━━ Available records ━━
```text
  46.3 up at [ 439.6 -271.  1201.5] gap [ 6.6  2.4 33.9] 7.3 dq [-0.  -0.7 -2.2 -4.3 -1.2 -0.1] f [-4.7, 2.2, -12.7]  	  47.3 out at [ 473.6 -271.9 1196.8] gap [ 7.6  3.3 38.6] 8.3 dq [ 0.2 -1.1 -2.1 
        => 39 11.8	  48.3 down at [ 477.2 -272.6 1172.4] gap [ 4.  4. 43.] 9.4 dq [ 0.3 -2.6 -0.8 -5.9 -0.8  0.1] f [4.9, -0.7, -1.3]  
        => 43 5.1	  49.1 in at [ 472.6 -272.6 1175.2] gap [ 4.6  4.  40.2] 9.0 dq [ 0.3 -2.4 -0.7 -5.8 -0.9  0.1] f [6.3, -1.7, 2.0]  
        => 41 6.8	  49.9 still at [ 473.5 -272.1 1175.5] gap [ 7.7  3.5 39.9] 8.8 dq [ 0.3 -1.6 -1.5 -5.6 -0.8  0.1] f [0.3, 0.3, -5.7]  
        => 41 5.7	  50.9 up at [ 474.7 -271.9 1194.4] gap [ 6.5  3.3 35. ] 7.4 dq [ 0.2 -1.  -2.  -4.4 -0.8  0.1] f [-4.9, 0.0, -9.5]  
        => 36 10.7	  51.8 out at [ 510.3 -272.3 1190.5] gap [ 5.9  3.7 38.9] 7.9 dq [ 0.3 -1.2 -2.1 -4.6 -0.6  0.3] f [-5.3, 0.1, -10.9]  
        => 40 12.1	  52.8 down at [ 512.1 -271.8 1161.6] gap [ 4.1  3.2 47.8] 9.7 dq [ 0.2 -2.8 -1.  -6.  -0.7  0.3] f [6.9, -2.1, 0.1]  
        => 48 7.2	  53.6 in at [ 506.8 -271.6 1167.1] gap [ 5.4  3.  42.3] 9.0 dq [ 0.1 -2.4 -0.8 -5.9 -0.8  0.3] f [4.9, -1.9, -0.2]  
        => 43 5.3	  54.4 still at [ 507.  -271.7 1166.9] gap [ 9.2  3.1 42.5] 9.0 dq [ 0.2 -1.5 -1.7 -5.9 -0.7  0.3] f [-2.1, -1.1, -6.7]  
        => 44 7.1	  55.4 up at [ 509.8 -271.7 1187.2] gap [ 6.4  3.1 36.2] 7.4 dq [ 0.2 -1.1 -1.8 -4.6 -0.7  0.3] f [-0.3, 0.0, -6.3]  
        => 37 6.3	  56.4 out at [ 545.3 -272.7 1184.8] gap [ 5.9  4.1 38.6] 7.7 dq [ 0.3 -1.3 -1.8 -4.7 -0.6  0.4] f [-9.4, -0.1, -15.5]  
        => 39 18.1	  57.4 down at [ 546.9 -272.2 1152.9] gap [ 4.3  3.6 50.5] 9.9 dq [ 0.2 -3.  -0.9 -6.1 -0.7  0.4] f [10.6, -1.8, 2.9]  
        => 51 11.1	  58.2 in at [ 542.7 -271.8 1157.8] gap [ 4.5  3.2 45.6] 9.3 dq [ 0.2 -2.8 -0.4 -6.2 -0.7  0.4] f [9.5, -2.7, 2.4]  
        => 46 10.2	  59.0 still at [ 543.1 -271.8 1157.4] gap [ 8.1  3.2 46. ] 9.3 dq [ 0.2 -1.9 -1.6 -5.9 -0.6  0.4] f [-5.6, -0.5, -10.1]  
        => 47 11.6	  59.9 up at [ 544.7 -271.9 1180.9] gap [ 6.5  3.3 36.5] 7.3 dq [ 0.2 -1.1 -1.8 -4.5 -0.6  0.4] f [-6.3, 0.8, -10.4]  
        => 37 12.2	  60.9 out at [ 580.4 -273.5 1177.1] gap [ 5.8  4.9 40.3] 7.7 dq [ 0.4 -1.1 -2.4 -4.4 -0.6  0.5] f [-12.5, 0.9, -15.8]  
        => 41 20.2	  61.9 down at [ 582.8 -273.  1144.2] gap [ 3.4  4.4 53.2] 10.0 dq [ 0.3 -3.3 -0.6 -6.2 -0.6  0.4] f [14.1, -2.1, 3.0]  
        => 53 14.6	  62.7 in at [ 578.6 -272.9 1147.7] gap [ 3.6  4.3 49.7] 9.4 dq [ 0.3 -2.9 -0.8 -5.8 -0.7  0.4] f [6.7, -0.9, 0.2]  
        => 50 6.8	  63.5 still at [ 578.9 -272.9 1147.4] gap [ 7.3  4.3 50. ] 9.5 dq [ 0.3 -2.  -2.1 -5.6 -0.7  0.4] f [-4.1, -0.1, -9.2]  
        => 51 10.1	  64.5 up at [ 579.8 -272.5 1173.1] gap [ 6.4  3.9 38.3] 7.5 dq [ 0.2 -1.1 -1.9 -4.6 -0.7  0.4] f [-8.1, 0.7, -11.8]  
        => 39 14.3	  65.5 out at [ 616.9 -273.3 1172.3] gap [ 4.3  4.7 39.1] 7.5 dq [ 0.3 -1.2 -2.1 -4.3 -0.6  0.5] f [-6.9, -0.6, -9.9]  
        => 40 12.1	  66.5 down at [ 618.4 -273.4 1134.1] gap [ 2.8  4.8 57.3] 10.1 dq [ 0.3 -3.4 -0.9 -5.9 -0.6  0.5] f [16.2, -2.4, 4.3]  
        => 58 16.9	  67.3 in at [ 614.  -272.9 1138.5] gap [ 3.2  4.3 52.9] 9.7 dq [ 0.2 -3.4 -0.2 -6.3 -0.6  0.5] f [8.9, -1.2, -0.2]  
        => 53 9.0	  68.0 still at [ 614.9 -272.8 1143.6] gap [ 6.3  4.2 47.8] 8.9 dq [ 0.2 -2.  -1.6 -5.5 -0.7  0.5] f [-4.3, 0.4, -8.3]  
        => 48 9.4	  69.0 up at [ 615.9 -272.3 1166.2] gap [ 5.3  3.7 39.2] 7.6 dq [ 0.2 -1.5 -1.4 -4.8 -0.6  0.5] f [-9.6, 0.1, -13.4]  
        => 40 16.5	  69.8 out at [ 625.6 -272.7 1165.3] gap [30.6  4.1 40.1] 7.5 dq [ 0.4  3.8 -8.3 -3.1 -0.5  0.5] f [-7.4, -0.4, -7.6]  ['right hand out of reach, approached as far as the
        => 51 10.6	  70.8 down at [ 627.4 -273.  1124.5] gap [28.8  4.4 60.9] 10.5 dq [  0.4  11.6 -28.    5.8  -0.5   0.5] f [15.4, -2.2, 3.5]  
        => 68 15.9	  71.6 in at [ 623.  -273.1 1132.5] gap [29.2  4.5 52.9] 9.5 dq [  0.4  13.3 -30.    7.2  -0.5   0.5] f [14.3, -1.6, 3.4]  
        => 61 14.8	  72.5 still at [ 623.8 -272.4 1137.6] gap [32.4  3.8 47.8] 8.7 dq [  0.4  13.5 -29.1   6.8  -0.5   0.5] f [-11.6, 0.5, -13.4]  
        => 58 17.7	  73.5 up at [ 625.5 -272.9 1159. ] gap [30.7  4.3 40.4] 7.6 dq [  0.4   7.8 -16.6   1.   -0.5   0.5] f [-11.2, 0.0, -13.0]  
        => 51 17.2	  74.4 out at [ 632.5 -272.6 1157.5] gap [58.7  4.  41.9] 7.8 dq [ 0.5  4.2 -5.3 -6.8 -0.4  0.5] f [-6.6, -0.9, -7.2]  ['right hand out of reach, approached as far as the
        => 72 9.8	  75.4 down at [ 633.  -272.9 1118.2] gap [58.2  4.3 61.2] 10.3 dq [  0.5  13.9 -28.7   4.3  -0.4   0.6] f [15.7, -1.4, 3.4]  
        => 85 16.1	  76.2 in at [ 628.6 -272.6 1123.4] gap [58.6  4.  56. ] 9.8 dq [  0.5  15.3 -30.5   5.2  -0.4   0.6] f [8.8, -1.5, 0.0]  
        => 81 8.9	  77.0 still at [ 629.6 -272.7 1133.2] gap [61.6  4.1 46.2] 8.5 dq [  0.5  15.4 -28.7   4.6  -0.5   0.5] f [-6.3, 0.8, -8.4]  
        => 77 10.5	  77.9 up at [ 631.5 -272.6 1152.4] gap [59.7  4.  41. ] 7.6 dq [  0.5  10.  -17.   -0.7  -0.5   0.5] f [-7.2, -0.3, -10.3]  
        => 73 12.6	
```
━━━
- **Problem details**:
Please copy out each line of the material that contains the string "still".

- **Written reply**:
        => 41 6.8	  49.9 still at [ 473.5 -272.1 1175.5] gap [ 7.7  3.5 39.9] 8.8 dq [ 0.3 -1.6 -1.5 -5.6 -0.8  0.1] f [0.3, 0.3, -5.7]  
        => 43 5.3	  54.4 still at [ 507.  -271.7 1166.9] gap [ 9.2  3.1 42.5] 9.0 dq [ 0.2 -1.5 -1.7 -5.9 -0.7  0.3] f [-2.1, -1.1, -6.7]  
        => 46 10.2	  59.0 still at [ 543.1 -271.8 1157.4] gap [ 8.1  3.2 46. ] 9.3 dq [ 0.2 -1.9 -1.6 -5.9 -0.6  0.4] f [-5.6, -0.5, -10.1]  
        => 50 6.8	  63.5 still at [ 578.9 -272.9 1147.4] gap [ 7.3  4.3 50. ] 9.5 dq [ 0.3 -2.  -2.1 -5.6 -0.7  0.4] f [-4.1, -0.1, -9.2]  
        => 53 9.0	  68.0 still at [ 614.9 -272.8 1143.6] gap [ 6.3  4.2 47.8] 8.9 dq [ 0.2 -2.  -1.6 -5.5 -0.7  0.5] f [-4.3, 0.4, -8.3]  
        => 61 14.8	  72.5 still at [ 623.8 -272.4 1137.6] gap [32.4  3.8 47.8] 8.7 dq [  0.4  13.5 -29.1   6.8  -0.5   0.5] f [-11.6, 0.5, -13.4]  
        => 81 8.9	  77.0 still at [ 629.6 -272.7 1133.2] gap [61.6  4.1 46.2] 8.5 dq [  0.5  15.4 -28.7   4.6  -0.5   0.5] f [-6.3, 0.8, -8.4]  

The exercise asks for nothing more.